After this they should have been released or handed to Afghan officials. Miss Mordaunt has said of the case: ‘When the courts entertain claims against our forces such as the case of an insurgent bomb maker suing us for not shooting him in a firefight, but instead taking him prisoner and holding him until we could guarantee he would not face mistreatment in the local justice system, then it is not just our Armed Forces who suffer, the cause of human rights suffers too. The notion that dangerous insurgents cannot be detained for more than a few hours is ludicrous.

‘Our forces must be able to detain enemies who attempt to maim and kill UK service personnel and civilians. If the law does not allow that then the law must change.’

It can also be revealed that on top of the compensation cases, a team of British detectives is looking into claims that UK troops murdered, maimed and ill-treated suspected Taliban insurgents.

They are investigating 604 claims as part of a criminal probe – similar to the Iraq Historical Allegations Team – into incidents during the 13-year war. The claims are believed to include 52 deaths. British soldiers will be questioned about their role on the battlefield and could face murder charges.

The Royal Military Police are conducting the investigation, codenamed Operation Northmoor.

It involves claims of mistreatment by 144 Afghans who were believed to have helped kill and maim UK troops. Police have completed investigations into 68 complaints by 21 Afghans. No cases have been referred to the Service Prosecution Authority.

The taxpayer’s bill for Afghanistan cases is expected to be higher than the one for Iraq, which currently stands at £100million. A total of £5.3million has so far been paid out in compensation to Afghans.

Last night Colonel Richard Kemp, who commanded British forces in Afghanistan, said: ‘Unless the Government puts a stop to this, the same lawyers mounting Iraqi claims will continue to do the same trick in Afghanistan – only the war was much longer.
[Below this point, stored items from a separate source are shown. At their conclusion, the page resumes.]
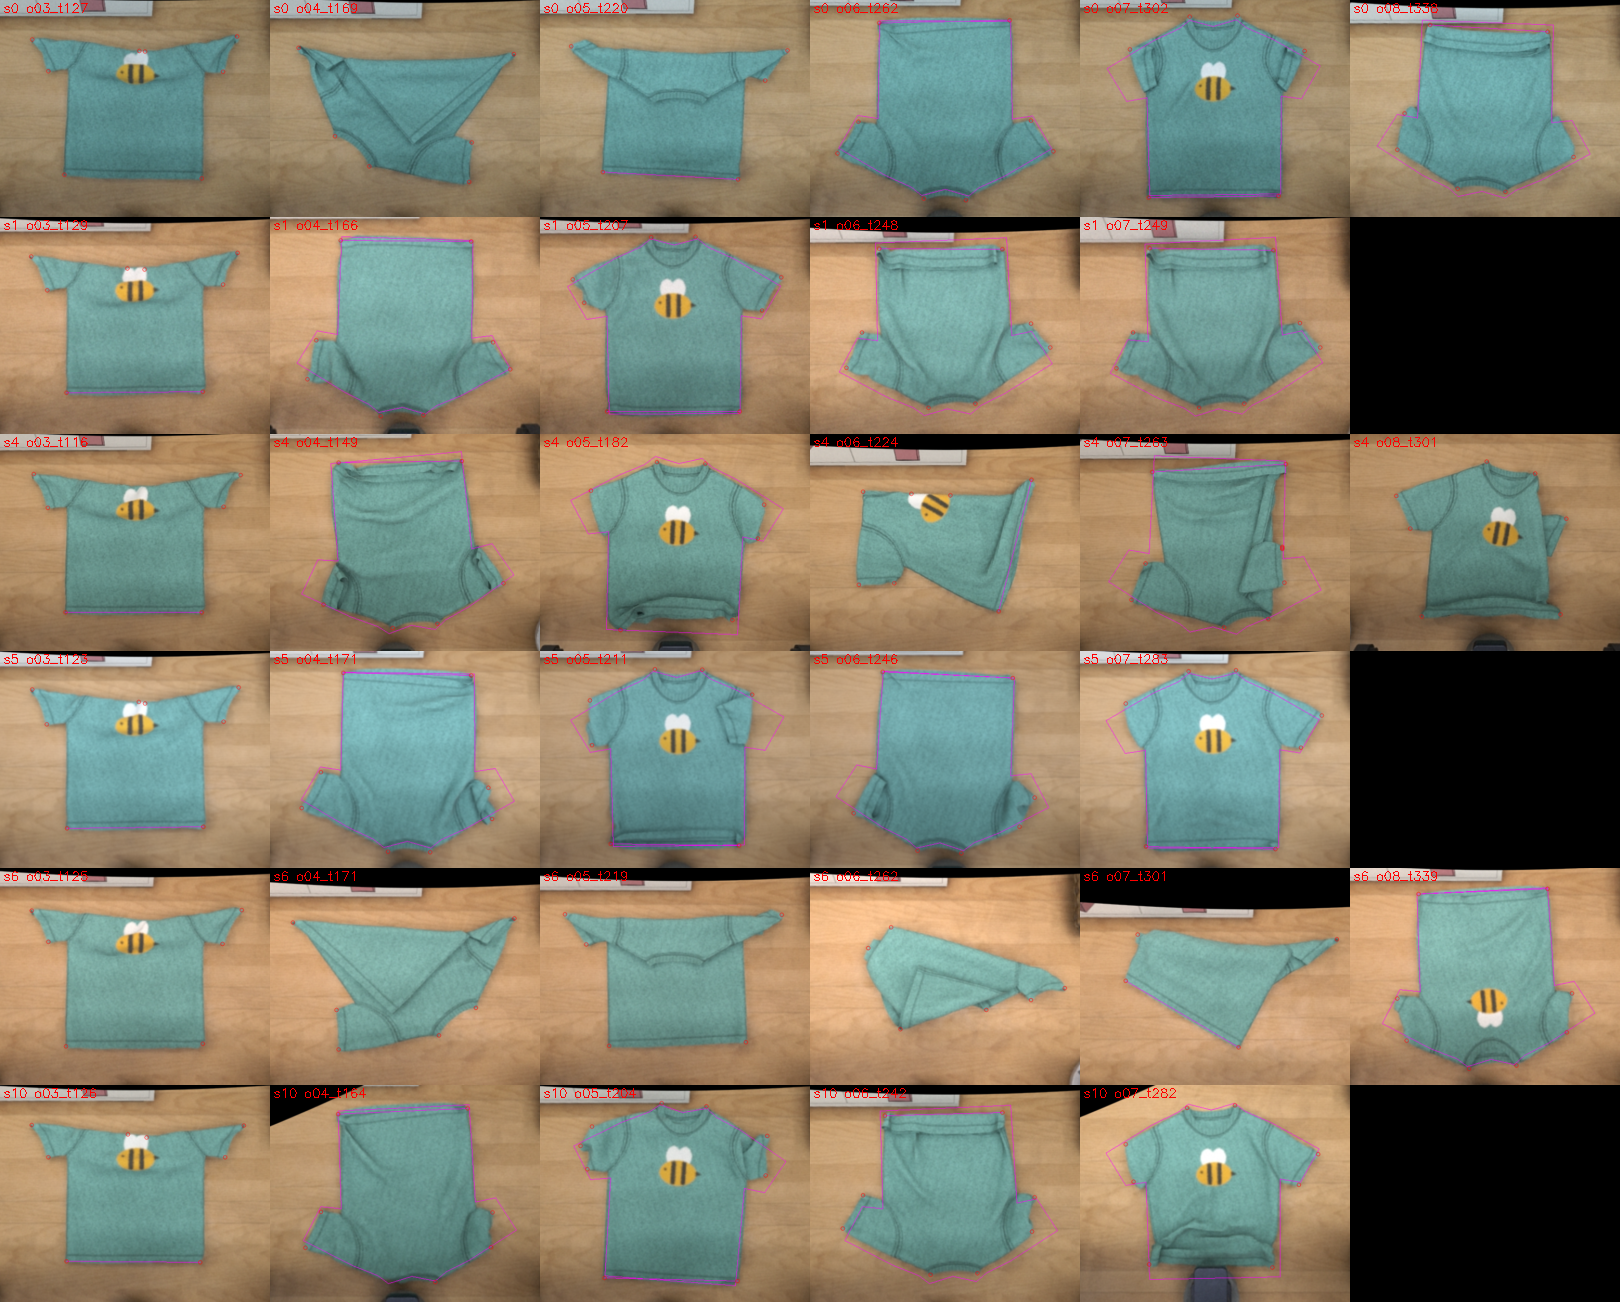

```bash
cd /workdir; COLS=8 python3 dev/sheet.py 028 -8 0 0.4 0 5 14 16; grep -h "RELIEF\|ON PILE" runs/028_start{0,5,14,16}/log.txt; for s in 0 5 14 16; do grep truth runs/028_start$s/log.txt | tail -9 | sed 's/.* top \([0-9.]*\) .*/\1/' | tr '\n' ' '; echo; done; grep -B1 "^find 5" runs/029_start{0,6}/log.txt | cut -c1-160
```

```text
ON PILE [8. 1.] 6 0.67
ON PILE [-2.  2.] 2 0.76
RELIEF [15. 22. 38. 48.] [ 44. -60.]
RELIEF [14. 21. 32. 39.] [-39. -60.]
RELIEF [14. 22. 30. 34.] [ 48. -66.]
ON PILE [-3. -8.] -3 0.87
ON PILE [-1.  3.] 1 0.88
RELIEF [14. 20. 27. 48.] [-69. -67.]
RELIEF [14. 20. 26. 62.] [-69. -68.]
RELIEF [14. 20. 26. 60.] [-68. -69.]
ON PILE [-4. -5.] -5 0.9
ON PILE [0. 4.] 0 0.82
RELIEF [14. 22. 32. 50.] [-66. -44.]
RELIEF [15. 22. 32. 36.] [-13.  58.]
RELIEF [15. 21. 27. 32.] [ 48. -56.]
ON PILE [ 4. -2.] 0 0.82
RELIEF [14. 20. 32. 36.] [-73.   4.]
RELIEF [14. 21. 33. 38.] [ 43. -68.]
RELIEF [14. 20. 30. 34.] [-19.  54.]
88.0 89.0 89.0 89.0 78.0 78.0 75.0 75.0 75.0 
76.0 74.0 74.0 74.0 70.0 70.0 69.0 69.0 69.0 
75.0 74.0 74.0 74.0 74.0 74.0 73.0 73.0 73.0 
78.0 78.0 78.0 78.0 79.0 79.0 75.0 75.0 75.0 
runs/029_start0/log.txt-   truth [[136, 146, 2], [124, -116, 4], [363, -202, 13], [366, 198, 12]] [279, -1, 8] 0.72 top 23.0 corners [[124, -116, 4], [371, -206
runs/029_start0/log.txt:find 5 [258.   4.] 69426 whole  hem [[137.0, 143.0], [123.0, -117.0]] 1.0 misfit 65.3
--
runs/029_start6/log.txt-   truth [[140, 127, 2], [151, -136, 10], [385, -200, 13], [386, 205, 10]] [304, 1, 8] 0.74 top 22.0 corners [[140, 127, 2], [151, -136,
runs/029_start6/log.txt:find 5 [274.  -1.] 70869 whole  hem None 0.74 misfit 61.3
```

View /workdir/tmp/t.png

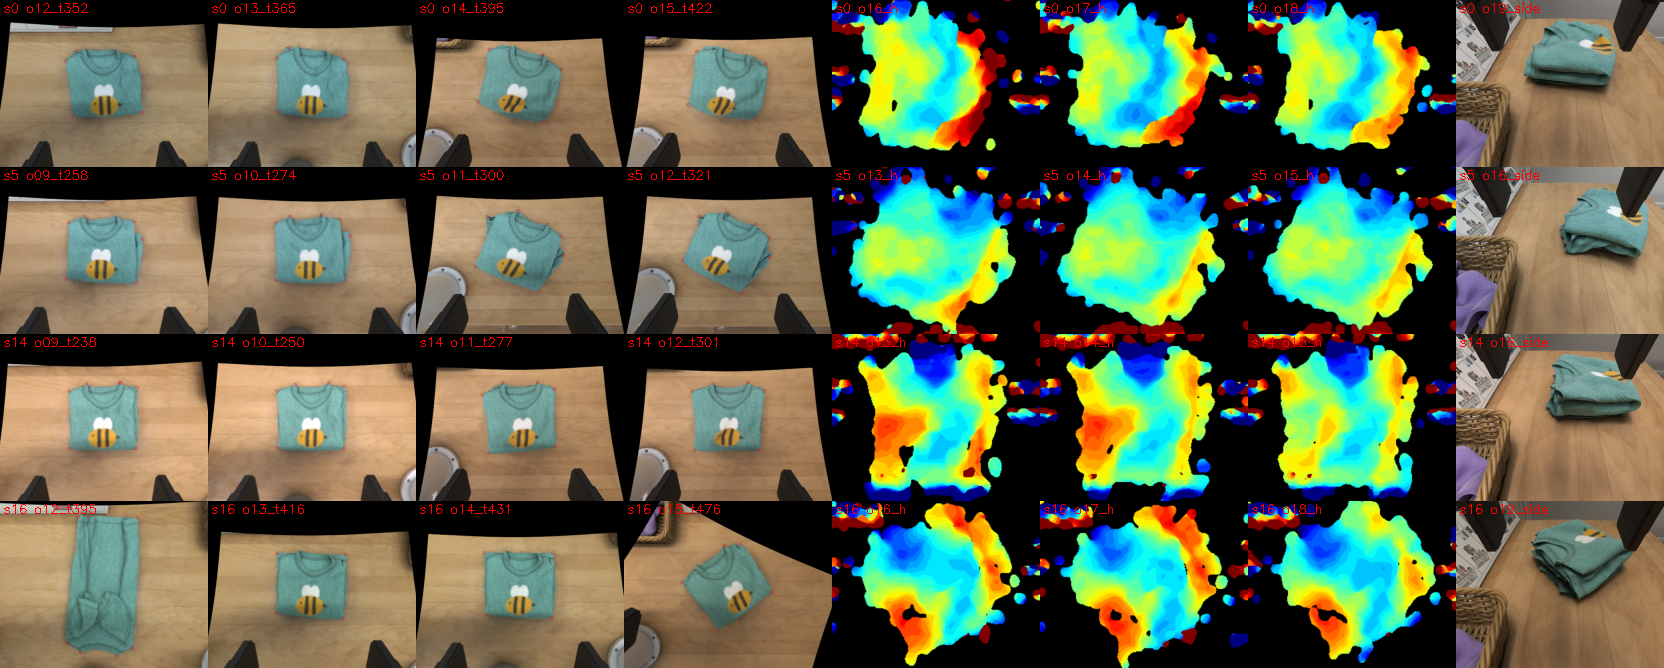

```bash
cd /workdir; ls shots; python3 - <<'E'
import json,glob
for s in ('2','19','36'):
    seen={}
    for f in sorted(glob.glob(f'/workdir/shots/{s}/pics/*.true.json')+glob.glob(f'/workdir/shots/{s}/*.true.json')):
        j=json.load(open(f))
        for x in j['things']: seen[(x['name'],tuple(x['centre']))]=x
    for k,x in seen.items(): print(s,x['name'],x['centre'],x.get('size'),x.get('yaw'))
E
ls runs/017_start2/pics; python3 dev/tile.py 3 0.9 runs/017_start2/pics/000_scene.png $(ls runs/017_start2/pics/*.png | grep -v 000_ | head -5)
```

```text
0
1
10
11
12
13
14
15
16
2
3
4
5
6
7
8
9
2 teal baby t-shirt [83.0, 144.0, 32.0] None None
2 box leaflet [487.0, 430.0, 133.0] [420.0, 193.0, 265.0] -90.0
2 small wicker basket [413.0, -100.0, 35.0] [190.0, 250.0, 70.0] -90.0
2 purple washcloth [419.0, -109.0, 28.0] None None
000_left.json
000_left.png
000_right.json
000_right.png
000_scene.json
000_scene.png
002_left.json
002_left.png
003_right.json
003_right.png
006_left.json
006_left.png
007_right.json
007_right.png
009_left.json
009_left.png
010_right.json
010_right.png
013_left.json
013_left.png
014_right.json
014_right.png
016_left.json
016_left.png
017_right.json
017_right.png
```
The hounding of British soldiers will just go on and on and on. It needs to end.’

Leigh Day – which is under investigation for alleged unscrupulous practices – said it was acting for about 80 Afghans who said they were unlawfully detained or mistreated.

The outcome of these cases depends on the hearing at the Supreme Court, to which the MoD has appealed. Mohammed was held by UK forces in 2010 and convicted of being a Taliban member. He says he was unlawfully detained by being held by UK forces for 106 days.

A Leigh Day spokesman said: ‘Last July, the Court of Appeal unanimously held that UK is not able to detain individuals without due legal process, which it found was lacking in Mr Mohammed’s case.’

An MoD spokesman said: ‘There is a legal requirement to investigate allegations of wrongdoing by UK forces, which are held to the highest standards wherever in the world they may be.’